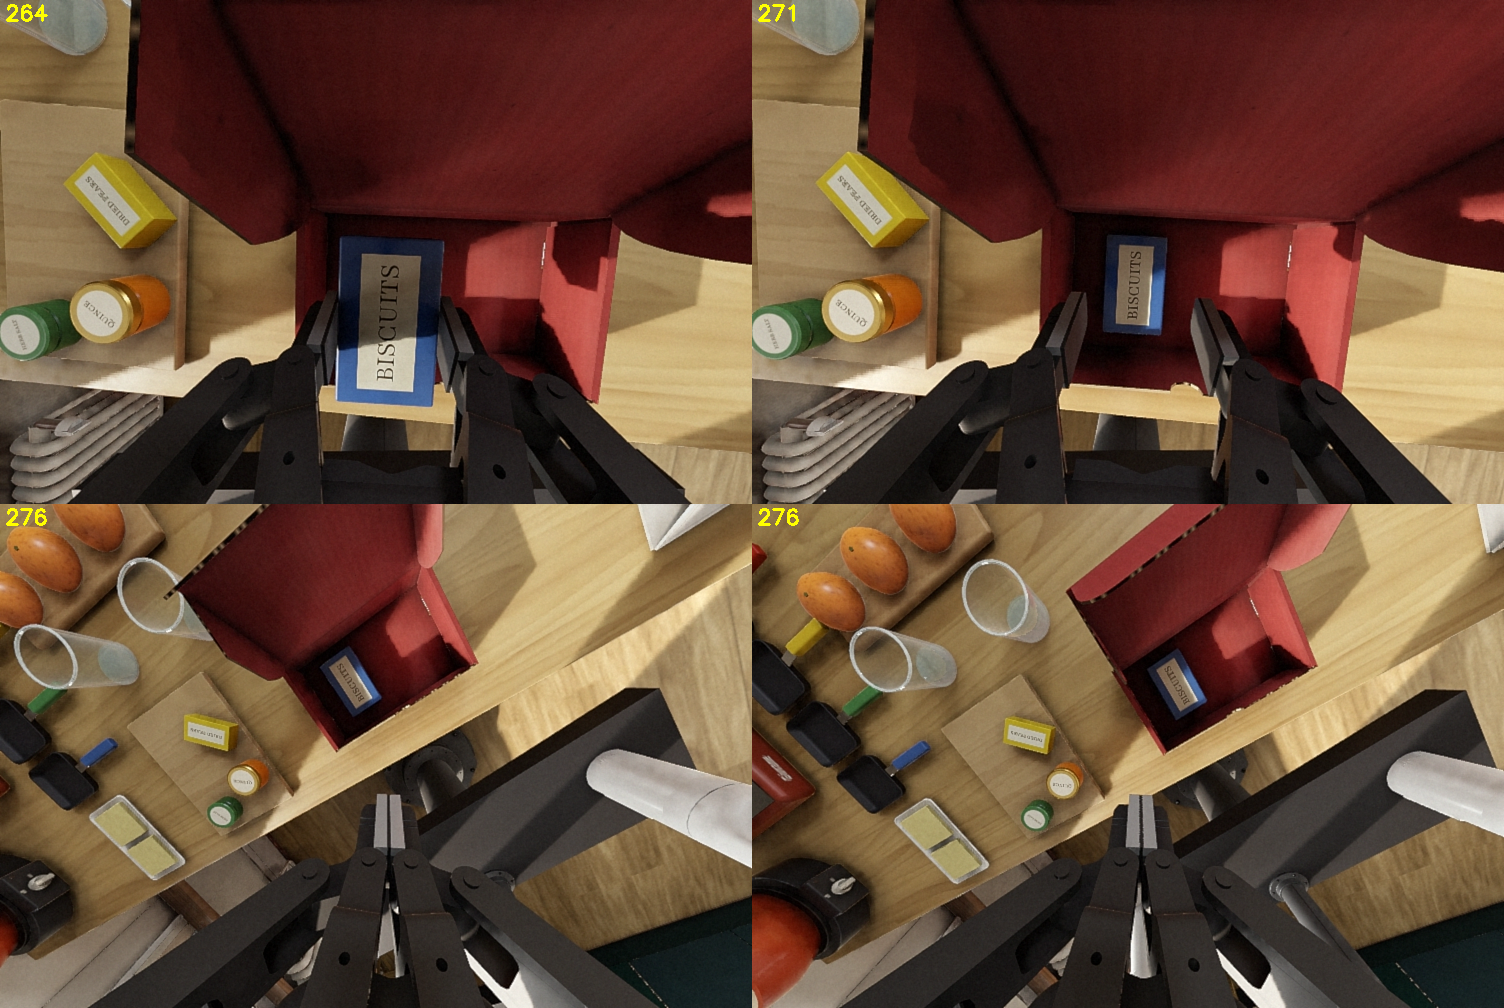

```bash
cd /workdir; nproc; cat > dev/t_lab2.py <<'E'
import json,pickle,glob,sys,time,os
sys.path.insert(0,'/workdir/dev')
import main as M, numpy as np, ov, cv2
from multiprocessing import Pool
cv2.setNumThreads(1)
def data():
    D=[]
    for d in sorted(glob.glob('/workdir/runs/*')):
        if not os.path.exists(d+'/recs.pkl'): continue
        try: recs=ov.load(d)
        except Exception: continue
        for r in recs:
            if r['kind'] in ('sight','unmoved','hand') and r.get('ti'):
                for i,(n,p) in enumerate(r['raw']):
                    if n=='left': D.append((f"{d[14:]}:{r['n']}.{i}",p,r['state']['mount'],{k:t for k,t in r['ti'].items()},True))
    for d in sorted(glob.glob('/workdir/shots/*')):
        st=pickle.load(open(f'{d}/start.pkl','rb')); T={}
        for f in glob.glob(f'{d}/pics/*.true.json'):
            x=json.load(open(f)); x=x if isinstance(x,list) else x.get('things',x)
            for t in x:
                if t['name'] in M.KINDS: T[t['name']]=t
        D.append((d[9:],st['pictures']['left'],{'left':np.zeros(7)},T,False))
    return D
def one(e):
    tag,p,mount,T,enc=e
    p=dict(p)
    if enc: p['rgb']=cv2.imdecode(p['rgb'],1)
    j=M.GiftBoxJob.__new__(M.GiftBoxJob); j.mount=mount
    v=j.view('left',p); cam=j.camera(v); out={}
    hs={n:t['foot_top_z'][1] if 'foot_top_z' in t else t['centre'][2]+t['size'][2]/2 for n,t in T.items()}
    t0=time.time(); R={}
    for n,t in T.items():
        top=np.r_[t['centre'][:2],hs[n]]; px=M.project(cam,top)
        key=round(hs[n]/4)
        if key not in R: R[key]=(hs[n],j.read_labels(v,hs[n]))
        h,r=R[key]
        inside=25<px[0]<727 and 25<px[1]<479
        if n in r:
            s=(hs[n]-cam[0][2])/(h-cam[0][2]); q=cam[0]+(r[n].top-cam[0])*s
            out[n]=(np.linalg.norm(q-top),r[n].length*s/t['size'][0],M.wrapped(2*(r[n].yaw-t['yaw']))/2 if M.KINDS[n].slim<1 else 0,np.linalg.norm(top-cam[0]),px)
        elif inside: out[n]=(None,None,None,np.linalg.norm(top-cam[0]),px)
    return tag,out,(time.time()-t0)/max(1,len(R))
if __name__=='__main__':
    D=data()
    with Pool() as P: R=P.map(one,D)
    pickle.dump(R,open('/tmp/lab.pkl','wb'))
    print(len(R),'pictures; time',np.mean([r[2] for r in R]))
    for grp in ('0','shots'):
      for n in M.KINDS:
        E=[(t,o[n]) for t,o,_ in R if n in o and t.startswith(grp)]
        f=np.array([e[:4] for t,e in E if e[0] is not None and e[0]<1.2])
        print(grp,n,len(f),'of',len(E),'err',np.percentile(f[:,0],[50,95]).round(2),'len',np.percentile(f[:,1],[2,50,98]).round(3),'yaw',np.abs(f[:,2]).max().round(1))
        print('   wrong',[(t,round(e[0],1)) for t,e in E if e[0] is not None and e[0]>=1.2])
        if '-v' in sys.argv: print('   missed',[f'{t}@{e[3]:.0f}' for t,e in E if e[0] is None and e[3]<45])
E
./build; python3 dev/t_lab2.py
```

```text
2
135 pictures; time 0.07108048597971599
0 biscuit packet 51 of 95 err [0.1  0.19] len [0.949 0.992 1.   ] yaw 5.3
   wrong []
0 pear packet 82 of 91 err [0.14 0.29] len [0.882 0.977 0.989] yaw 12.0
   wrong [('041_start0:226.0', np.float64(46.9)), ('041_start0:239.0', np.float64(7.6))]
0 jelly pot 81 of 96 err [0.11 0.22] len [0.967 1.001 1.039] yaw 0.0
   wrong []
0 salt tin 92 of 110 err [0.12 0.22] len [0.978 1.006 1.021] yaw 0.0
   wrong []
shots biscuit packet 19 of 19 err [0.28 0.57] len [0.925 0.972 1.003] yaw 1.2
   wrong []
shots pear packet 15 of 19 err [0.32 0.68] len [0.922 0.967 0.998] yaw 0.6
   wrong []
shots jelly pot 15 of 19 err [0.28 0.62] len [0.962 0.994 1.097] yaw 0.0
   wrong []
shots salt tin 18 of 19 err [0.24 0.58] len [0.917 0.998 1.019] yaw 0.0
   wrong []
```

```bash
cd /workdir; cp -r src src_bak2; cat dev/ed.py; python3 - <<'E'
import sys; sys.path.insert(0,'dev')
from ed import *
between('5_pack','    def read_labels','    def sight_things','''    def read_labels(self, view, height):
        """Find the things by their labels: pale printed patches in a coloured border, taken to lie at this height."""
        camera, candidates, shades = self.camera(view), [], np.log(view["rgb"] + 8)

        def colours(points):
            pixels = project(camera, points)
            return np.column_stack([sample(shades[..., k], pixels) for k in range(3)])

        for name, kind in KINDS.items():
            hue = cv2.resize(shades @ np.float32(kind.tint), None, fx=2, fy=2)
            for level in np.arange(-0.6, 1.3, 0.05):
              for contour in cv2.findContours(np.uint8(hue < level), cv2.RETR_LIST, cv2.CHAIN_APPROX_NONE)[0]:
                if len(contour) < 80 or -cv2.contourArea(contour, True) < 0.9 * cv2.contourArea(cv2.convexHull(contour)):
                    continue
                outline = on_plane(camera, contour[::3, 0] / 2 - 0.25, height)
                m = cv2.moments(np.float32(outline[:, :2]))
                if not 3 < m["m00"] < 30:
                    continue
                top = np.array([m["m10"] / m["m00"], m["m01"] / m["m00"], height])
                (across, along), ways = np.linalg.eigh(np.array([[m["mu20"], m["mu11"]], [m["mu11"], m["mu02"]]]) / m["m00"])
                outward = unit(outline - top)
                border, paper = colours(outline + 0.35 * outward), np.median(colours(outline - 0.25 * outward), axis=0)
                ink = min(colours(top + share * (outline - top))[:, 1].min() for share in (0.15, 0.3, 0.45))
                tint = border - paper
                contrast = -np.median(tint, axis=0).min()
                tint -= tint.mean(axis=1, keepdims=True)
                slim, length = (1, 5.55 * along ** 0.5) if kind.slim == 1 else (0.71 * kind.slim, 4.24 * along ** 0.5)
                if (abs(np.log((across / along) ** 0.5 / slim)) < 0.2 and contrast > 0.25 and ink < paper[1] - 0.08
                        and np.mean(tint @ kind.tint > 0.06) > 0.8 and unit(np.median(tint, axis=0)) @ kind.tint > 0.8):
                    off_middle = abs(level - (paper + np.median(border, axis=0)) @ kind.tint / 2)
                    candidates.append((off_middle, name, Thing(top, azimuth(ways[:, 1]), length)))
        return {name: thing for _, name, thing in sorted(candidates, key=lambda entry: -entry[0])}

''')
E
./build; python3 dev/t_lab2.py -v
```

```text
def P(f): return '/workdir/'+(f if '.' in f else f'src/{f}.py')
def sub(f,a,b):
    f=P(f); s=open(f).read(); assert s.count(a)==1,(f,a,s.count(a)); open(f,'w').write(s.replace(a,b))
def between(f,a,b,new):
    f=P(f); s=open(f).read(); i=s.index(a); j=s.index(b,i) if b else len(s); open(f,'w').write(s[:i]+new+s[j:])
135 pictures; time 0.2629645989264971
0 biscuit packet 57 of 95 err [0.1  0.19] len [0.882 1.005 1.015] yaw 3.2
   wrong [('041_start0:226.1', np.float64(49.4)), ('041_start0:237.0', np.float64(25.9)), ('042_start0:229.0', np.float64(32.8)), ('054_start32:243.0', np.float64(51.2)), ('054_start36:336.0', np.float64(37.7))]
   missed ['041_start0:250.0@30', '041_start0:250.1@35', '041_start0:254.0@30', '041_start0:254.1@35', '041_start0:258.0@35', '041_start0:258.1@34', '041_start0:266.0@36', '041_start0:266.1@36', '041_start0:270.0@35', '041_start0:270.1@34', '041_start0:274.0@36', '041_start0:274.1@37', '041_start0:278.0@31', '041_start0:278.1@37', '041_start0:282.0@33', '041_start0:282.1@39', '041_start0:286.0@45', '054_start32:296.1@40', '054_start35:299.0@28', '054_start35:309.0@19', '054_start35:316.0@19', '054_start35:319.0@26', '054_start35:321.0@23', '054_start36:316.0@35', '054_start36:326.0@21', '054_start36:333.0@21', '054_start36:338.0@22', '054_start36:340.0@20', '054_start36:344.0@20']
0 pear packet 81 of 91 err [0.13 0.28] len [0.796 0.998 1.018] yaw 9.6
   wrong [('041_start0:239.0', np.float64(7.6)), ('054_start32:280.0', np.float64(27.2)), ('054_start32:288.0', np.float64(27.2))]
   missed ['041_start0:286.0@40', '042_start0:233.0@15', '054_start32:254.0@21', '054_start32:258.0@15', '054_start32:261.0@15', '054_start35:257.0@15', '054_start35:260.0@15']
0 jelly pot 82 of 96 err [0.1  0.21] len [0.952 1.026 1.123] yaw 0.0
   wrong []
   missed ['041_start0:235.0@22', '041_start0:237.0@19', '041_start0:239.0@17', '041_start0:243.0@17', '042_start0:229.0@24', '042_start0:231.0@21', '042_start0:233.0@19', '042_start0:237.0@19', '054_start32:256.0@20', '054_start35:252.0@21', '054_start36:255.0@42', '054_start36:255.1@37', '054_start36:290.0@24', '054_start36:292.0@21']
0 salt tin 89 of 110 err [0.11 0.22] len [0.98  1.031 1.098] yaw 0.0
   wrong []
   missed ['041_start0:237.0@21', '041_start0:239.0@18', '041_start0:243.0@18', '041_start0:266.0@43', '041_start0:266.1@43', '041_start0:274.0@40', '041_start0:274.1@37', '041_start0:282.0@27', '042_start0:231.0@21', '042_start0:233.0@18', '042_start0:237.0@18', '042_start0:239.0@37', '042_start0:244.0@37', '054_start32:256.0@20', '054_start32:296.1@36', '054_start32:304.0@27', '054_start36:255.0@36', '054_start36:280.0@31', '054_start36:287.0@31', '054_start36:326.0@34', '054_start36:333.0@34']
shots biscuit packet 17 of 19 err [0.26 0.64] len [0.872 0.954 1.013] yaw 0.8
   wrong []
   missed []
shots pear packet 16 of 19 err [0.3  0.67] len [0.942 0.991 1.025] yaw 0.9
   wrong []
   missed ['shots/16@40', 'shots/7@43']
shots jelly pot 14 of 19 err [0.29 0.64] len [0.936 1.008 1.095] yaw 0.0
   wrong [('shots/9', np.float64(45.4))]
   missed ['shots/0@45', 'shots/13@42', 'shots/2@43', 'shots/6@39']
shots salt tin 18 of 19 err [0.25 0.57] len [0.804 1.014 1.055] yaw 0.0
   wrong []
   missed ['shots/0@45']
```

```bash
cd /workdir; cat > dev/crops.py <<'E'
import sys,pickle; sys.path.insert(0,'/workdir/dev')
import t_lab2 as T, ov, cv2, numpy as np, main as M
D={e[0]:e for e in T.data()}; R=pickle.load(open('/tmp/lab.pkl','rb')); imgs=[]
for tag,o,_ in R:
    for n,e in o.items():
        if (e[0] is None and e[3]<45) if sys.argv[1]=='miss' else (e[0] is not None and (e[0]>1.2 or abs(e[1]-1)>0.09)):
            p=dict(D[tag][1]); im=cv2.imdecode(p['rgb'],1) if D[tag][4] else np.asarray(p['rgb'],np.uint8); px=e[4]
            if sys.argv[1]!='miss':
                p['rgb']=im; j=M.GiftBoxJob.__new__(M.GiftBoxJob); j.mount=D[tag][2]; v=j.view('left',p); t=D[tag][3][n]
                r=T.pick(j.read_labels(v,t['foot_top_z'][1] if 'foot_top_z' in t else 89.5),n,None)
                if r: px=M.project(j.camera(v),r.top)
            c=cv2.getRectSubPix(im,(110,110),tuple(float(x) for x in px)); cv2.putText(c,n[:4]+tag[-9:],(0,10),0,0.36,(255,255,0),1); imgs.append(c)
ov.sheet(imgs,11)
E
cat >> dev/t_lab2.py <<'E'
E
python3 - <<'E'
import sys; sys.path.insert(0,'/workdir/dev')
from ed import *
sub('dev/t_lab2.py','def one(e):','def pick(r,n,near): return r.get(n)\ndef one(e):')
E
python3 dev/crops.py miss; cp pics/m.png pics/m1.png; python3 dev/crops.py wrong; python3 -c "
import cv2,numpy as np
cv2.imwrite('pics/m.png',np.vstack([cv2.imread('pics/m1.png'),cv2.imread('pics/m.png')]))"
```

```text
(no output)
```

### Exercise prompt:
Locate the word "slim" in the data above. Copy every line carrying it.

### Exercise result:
            out[n]=(np.linalg.norm(q-top),r[n].length*s/t['size'][0],M.wrapped(2*(r[n].yaw-t['yaw']))/2 if M.KINDS[n].slim<1 else 0,np.linalg.norm(top-cam[0]),px)
                slim, length = (1, 5.55 * along ** 0.5) if kind.slim == 1 else (0.71 * kind.slim, 4.24 * along ** 0.5)
                if (abs(np.log((across / along) ** 0.5 / slim)) < 0.2 and contrast > 0.25 and ink < paper[1] - 0.08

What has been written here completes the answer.